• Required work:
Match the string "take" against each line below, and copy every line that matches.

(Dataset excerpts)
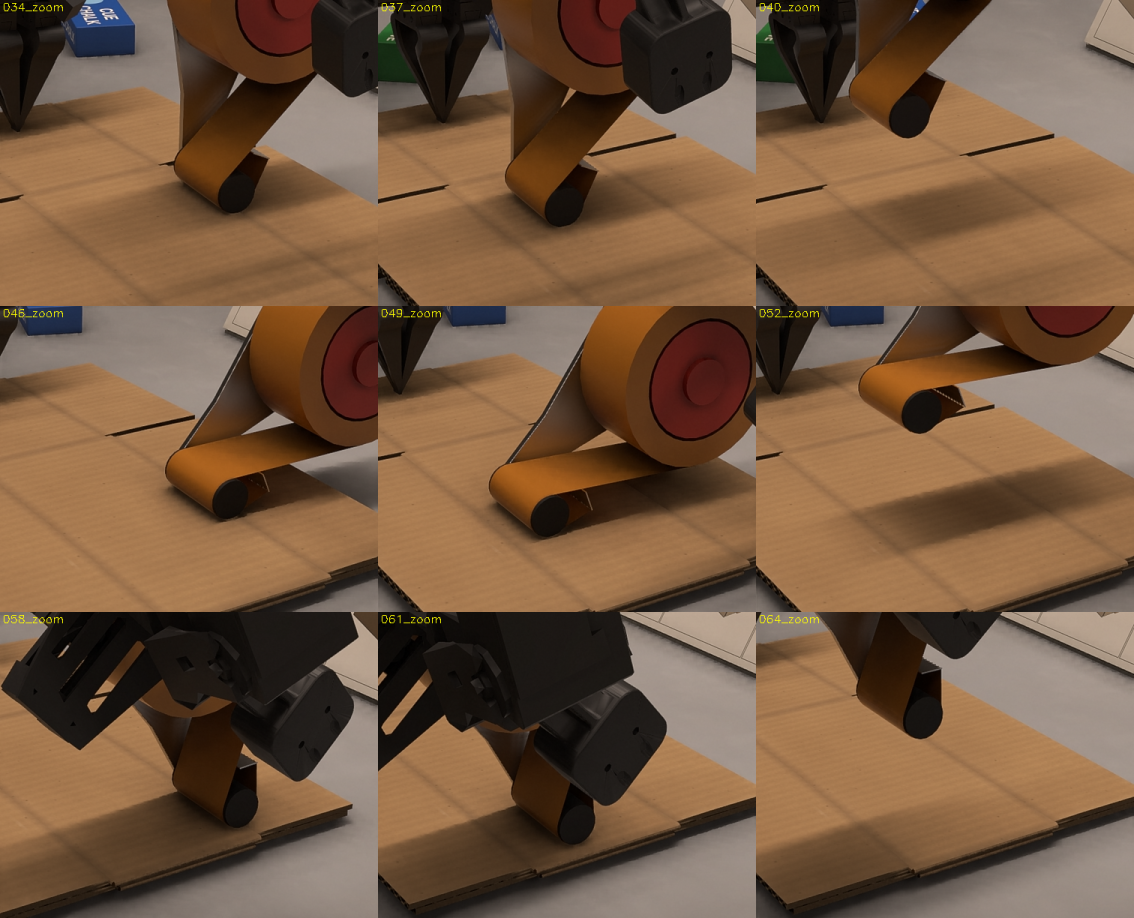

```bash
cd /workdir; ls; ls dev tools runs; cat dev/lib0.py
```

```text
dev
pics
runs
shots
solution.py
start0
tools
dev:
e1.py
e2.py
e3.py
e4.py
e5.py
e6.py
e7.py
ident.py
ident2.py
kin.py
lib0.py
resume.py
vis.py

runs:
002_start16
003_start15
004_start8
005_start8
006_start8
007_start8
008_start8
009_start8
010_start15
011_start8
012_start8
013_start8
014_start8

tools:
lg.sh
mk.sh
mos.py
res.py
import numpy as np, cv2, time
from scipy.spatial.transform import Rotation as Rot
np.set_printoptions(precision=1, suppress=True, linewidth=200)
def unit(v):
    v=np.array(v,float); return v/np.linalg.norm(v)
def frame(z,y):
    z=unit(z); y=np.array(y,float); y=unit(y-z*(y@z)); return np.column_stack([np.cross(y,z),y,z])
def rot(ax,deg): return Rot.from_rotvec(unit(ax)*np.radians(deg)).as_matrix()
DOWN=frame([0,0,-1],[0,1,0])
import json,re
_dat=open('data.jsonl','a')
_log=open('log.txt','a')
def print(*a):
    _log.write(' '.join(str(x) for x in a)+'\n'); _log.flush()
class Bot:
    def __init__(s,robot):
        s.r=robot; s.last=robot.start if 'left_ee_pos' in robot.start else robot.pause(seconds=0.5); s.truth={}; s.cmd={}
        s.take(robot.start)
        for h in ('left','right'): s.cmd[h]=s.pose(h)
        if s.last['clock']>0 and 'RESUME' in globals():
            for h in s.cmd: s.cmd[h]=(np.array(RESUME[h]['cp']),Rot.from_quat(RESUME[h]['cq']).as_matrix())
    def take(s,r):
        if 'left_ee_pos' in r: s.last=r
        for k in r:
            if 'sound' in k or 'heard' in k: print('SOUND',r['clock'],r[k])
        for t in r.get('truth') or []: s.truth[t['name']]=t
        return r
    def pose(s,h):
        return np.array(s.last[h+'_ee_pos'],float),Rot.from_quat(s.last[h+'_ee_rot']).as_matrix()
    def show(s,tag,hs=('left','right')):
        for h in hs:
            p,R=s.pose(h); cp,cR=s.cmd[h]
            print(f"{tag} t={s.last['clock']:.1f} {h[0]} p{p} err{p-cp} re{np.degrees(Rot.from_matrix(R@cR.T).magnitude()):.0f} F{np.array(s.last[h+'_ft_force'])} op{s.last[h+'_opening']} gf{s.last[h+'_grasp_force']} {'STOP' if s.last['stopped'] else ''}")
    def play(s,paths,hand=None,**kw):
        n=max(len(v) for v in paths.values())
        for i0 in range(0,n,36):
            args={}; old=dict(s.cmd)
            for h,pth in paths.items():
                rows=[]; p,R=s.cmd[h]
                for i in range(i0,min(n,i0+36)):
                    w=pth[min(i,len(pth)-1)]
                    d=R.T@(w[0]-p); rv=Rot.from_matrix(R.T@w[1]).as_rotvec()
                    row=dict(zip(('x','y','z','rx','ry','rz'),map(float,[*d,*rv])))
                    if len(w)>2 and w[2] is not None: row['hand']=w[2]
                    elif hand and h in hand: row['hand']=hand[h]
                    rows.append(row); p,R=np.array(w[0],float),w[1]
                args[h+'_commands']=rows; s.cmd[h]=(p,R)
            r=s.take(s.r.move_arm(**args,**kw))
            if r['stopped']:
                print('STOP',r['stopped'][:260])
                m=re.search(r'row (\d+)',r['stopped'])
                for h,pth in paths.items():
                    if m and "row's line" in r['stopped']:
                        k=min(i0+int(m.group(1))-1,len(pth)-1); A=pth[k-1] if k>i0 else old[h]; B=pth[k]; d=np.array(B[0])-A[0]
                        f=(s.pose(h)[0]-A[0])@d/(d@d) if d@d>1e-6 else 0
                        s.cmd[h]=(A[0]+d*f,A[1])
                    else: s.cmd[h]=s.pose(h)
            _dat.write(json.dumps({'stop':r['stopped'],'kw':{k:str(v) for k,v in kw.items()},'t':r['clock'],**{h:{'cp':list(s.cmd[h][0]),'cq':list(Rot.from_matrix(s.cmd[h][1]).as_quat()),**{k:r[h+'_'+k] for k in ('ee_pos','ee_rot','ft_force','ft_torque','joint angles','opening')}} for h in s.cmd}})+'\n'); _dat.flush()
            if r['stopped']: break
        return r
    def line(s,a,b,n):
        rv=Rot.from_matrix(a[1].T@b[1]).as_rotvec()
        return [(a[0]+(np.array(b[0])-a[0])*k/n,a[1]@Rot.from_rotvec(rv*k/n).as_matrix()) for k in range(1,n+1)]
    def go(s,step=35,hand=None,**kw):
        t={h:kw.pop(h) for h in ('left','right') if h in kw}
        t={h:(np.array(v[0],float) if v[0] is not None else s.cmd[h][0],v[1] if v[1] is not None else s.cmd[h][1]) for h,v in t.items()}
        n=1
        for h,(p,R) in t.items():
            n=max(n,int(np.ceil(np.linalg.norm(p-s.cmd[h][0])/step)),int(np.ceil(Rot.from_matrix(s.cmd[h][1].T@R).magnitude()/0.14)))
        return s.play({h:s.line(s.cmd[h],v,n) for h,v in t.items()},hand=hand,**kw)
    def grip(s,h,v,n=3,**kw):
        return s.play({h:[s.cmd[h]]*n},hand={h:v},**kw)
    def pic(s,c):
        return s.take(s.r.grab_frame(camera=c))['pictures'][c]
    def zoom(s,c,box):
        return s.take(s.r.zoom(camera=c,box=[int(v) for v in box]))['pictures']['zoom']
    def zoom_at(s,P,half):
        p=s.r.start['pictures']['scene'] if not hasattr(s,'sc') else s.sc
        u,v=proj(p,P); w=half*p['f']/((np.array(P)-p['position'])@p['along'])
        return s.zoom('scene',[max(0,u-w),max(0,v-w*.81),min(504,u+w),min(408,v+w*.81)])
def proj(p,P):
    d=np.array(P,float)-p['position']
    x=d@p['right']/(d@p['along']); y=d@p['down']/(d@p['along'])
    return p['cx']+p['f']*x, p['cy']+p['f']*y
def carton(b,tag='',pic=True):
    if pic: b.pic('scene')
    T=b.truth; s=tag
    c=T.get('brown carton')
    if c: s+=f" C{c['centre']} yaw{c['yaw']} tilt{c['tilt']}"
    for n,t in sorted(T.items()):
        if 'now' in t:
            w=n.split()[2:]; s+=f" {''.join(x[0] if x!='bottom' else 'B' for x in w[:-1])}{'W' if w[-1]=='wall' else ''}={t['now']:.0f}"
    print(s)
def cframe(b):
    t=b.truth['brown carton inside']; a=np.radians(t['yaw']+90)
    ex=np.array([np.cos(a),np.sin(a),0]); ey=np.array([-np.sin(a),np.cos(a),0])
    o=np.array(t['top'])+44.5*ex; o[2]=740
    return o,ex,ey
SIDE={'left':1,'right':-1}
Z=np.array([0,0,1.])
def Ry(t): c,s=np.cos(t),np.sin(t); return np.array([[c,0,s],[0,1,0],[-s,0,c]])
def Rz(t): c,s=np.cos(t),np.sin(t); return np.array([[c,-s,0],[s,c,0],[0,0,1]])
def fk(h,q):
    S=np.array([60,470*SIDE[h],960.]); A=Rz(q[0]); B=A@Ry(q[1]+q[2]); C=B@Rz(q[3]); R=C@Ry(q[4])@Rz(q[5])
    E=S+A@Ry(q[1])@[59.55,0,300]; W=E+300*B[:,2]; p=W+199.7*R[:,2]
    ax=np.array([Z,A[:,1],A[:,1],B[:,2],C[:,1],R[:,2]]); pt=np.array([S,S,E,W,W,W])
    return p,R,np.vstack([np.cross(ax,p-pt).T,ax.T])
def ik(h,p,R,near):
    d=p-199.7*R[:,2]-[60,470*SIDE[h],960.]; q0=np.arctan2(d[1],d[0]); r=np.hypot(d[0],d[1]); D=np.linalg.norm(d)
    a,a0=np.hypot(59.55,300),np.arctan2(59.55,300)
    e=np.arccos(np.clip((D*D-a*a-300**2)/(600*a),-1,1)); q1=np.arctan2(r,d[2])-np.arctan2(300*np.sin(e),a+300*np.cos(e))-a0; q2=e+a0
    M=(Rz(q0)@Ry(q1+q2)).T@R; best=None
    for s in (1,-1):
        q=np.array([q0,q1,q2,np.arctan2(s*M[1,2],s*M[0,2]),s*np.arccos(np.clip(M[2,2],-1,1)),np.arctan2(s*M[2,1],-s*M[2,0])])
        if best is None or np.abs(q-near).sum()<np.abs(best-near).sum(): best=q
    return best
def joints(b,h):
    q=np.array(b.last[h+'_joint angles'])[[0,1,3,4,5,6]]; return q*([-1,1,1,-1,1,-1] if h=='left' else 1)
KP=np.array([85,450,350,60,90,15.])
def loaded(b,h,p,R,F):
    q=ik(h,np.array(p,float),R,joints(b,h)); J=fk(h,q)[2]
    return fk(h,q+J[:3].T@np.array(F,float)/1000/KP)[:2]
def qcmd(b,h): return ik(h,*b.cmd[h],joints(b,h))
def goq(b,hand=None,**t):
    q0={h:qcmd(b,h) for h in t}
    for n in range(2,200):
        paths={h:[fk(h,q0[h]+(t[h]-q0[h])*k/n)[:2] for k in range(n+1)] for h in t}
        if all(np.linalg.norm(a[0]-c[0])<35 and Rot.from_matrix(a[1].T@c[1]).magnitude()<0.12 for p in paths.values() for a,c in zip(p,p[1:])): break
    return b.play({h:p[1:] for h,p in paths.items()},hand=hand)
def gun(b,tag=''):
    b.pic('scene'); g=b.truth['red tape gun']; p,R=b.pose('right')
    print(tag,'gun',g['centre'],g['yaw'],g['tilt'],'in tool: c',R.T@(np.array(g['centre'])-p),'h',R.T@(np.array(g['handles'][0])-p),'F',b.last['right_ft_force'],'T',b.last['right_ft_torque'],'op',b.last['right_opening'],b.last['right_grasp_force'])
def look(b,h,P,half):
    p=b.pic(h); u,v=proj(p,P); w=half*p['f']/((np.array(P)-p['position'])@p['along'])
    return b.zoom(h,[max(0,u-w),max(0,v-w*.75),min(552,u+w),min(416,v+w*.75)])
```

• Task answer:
        s.take(robot.start)
    def take(s,r):
            r=s.take(s.r.move_arm(**args,**kw))
        return s.take(s.r.grab_frame(camera=c))['pictures'][c]
        return s.take(s.r.zoom(camera=c,box=[int(v) for v in box]))['pictures']['zoom']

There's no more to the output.